Screen shot courtesy of Allstate.

Screen shot courtesy of Allstate.

Allstate’s annual America’s Best Drivers Report has identified Brownsville, Texas, as the safest-driving city in the country.

Based on Allstate Insurance Co. claims data, the 12th annual report measures vehicle collision frequency in America’s 200 largest cities to determine which ones have the safest drivers. The average driver in Brownsville, Texas, experiences an auto collision every 14.6 years, which is 31.4% less often than the national average of every 10 years.

Also cracking the Top 10 list of safest-driving cities are Kansas City, Kan.; Madison, Wis.; Cape Coral, Fla.; Boise, Idaho; Huntsville, Ala.; Port Saint Lucie, Fla.; Wichita, Kan.; Olathe, Kan.; and Reno, Nev.

The bottom 10, or least safest-driving cities, are Boston; Worcester, Mass.; Baltimore; Washington, D.C.; Springfield, Mass.; Glendale, Calif.; Providence, R.I.; Los Angeles; Philadelphia; and San Francisco.

“With millions of drivers expected to hit the roads nationwide during the July 4th weekend, our report demonstrates the importance of always putting safety first,” said Glenn Shapiro, executive vice president of claims for Allstate.

National safety experts say drivers are now spending more time on the road and suffering more fatal collisions than in recent years. The U.S. Department of Transportation reports that from March 2015 to February 2016, Americans drove 3.15 trillion miles — an increase of more than 3% over the previous 12 months and the largest year-to-year increase in more than two decades.

According to the National Safety Council, more than 38,000 roadway fatalities occurred last year — the highest count since 2008. Preventable human factors — such as drunk, distracted or drowsy driving; speeding; and failure to use safety features — contribute to 94% of car crashes. 

According to the Insurance Institute for Highway Safety, intoxication is a significant factor in Fourth of July crash fatalities, with 42% between 2010 and 2014 involving at least one driver with a blood-alcohol concentration over the legal driving limit of .08.

“While July Fourth is consistently the deadliest day on the road, the toll of crash deaths goes on every day, all year long,” said Adrian Lund, president of IIHS. “If everyone buckles up, avoids distractions, obeys the speed limit and doesn’t drink and drive, we can make July Fourth and every day on the road a lot safer.”

The following are the top 10 safest driving cities, according to Allstate’s 2016 America’s Best Drivers Report:

City & Overall Ranking

Collision Likelihood Compared to National Average

Average Years Between    Collisions
(National Average: 10)

1. Brownsville, Texas

31.4% less likely


2. Kansas City, Kan.

26.3% less likely


3. Madison, Wis.

24.7% less likely


4. Cape Coral, Fla.

22.3% less likely


5. Boise, Idaho

22.1% less likely


6. Huntsville, Ala.

21.4% less likely


7. Port Saint Lucie, Fla.

20.1% less likely


8. Wichita, Kan.

19.7% less likely


9. Olathe, Kan.

19.6% less likely


10. Reno, Nev.

18.3% less likely



Click here for an interactive map showing this year’s findings and for historical collision-frequency rankings from the past 11 years.
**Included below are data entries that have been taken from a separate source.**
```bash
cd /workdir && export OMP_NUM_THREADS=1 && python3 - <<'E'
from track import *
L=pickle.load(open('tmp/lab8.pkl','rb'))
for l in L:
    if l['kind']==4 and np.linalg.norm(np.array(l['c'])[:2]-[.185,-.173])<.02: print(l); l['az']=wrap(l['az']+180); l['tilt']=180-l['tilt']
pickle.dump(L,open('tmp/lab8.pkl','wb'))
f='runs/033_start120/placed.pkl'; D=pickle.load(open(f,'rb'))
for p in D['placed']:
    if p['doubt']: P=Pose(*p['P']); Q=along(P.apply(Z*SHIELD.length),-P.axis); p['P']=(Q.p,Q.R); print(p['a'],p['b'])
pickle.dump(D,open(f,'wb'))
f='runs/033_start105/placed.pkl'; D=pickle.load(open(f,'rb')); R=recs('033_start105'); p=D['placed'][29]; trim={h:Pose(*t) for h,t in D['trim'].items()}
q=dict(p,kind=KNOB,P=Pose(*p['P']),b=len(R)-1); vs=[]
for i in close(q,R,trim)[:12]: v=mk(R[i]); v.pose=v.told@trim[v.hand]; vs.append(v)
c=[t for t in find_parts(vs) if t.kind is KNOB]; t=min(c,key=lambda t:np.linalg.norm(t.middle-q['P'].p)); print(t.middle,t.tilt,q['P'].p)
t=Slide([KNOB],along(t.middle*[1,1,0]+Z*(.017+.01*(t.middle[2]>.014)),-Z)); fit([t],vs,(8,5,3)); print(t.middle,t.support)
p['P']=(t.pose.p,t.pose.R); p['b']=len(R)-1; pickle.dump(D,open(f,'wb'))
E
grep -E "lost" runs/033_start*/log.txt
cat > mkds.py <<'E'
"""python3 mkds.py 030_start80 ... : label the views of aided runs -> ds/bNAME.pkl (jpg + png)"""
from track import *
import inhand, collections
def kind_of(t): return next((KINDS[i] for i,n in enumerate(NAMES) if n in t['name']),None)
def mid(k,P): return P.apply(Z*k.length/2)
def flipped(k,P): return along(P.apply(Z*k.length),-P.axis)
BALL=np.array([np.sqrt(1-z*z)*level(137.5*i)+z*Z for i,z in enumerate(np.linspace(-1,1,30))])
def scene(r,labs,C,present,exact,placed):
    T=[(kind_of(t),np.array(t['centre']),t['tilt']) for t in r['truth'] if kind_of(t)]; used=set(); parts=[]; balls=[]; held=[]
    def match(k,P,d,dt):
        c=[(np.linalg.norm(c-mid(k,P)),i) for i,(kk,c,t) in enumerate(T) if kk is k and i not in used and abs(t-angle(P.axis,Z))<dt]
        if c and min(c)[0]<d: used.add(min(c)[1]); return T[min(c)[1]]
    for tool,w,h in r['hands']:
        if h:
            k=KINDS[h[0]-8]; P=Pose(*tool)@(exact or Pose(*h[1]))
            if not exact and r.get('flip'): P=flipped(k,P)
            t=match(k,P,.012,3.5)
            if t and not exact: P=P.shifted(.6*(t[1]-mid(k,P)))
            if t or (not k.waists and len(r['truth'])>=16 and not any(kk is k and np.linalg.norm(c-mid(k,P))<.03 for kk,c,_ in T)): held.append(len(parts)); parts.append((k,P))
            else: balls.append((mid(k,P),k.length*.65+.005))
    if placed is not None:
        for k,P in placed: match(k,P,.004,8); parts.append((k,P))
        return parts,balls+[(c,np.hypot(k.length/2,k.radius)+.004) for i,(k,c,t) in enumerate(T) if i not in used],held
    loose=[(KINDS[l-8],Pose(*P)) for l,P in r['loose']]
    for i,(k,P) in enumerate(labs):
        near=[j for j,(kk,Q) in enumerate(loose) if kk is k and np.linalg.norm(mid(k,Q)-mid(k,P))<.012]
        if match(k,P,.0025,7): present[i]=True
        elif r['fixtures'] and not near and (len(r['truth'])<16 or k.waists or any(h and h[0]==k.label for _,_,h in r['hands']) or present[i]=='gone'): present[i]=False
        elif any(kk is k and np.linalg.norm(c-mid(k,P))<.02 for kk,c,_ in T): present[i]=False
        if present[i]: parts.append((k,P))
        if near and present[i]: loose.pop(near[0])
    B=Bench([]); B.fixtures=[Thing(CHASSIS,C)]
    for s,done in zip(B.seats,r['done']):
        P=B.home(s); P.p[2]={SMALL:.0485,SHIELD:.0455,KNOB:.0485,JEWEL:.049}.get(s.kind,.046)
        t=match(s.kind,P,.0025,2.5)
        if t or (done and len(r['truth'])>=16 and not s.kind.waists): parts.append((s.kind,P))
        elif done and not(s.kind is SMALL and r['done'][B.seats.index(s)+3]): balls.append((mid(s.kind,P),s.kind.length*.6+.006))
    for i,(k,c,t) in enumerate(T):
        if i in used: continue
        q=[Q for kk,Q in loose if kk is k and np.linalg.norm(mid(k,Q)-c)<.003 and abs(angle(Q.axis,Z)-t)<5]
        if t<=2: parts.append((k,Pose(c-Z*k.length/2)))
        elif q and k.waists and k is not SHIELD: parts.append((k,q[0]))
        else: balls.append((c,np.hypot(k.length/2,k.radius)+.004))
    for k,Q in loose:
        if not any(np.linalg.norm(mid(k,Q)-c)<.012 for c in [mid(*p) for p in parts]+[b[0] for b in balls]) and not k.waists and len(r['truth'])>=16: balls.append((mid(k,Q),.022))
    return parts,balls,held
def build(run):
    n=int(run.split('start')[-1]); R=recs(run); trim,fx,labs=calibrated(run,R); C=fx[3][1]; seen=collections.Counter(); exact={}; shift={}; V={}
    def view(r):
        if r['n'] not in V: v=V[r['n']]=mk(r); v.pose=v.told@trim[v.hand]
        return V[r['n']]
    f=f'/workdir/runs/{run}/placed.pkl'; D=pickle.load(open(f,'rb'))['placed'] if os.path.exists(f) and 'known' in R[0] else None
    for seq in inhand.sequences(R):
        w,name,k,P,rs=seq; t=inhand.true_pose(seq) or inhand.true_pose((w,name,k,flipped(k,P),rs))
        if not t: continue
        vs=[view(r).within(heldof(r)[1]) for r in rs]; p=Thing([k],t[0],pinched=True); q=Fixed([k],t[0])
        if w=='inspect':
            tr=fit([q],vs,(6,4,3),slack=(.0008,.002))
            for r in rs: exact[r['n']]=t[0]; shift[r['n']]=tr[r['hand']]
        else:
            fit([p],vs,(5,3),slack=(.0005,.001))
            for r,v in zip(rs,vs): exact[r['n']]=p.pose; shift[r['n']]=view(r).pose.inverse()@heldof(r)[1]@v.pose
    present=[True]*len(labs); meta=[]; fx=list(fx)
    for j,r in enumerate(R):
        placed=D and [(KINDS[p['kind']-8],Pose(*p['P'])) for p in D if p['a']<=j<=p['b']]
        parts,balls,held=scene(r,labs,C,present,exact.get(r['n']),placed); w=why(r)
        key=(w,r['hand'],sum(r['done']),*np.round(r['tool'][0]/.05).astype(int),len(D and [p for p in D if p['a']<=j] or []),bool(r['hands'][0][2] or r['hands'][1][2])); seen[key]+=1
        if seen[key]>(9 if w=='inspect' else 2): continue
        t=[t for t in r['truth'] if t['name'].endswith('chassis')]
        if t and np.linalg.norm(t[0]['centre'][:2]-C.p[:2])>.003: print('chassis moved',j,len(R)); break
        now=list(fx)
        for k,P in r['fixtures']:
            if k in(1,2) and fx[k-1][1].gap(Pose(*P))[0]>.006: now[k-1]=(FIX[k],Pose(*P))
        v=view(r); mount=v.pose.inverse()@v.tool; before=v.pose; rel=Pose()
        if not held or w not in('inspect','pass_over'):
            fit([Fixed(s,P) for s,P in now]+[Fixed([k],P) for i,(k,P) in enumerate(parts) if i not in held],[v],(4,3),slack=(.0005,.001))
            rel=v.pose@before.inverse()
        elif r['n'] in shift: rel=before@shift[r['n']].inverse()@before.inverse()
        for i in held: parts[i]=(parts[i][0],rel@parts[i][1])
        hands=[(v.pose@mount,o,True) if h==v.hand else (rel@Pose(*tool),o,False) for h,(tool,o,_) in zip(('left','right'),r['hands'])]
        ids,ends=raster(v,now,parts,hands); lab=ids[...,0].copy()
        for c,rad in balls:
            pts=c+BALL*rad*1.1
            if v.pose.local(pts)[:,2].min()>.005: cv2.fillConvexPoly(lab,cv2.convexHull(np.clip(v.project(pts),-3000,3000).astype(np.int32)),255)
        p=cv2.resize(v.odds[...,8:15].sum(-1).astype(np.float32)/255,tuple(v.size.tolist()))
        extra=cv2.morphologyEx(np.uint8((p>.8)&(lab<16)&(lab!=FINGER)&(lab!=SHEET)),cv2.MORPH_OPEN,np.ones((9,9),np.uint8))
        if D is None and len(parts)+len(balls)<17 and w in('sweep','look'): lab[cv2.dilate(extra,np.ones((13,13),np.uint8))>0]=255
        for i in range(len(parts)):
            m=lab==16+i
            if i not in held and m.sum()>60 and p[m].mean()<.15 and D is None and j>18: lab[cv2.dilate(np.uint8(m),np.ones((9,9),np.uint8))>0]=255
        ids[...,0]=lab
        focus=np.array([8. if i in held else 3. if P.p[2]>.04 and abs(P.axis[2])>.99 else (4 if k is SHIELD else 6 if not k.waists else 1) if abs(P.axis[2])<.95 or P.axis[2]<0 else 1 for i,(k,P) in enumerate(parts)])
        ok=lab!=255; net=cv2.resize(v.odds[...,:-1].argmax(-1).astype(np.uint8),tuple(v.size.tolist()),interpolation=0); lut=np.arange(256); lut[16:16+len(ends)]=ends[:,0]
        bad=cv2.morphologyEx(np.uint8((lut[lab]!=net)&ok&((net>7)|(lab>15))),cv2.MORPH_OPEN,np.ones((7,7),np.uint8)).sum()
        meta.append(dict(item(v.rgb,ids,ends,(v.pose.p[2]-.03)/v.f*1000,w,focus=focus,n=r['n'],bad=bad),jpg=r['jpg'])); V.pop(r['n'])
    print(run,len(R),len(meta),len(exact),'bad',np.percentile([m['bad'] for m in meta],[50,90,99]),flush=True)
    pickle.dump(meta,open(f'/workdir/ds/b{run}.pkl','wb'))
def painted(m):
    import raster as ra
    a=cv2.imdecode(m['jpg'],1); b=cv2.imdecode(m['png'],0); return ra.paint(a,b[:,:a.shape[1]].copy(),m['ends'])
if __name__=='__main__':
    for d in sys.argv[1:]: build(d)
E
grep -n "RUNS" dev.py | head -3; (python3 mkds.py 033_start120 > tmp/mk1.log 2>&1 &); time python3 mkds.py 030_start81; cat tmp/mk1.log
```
The report defines a collision as any auto crash resulting in a property damage claim. Allstate’s auto policies represent nearly 10% of all U.S. auto policies, making this report a realistic snapshot of what’s happening on America’s roadways, the company said.

For the second straight year, the report also provides insight into braking habits in more than 100 cities across the country, using hard-braking data culled from Allstate’s Drivewise offering.

A hard-braking event is defined as slowing down eight miles per hour or more over a one-second period. Allstate found a correlation between hard braking and collision frequency. Cities with higher collision frequency also recorded more hard-braking events.

Nationally, on average, a driver will experience 19 hard-braking events for every 1,000 miles driven. The following are the cities with drivers who experience the fewest hard-braking events per 1,000 miles driven:

Drivewise Hard-Braking Events
(Cities’ drivers with the fewest events per 1,000 miles)

Madison, Wis.


Anchorage, Alaska


Honolulu, Hawaii


Des Moines, Iowa


Wichita, Kan.


Boise, Idaho


Lincoln, Neb.


Kansas City, Kan.


Chesapeake, Va.


Jackson, Miss.



Driving tips for cities with high braking activity:

  • Leave room between you and other vehicles. Hard-braking collisions can occur when drivers are following other cars too closely, causing a rear-end collision. Try to avoid rear-end collisions by leaving more space and time to react to other vehicles’ actions.
  • Minimize distractions while driving. Distracted driving is one of the main causes of collisions. Common driving distractions include eating, grooming, talking on a cell phone or texting, interacting with other passengers, adjusting navigation devices, and playing loud music.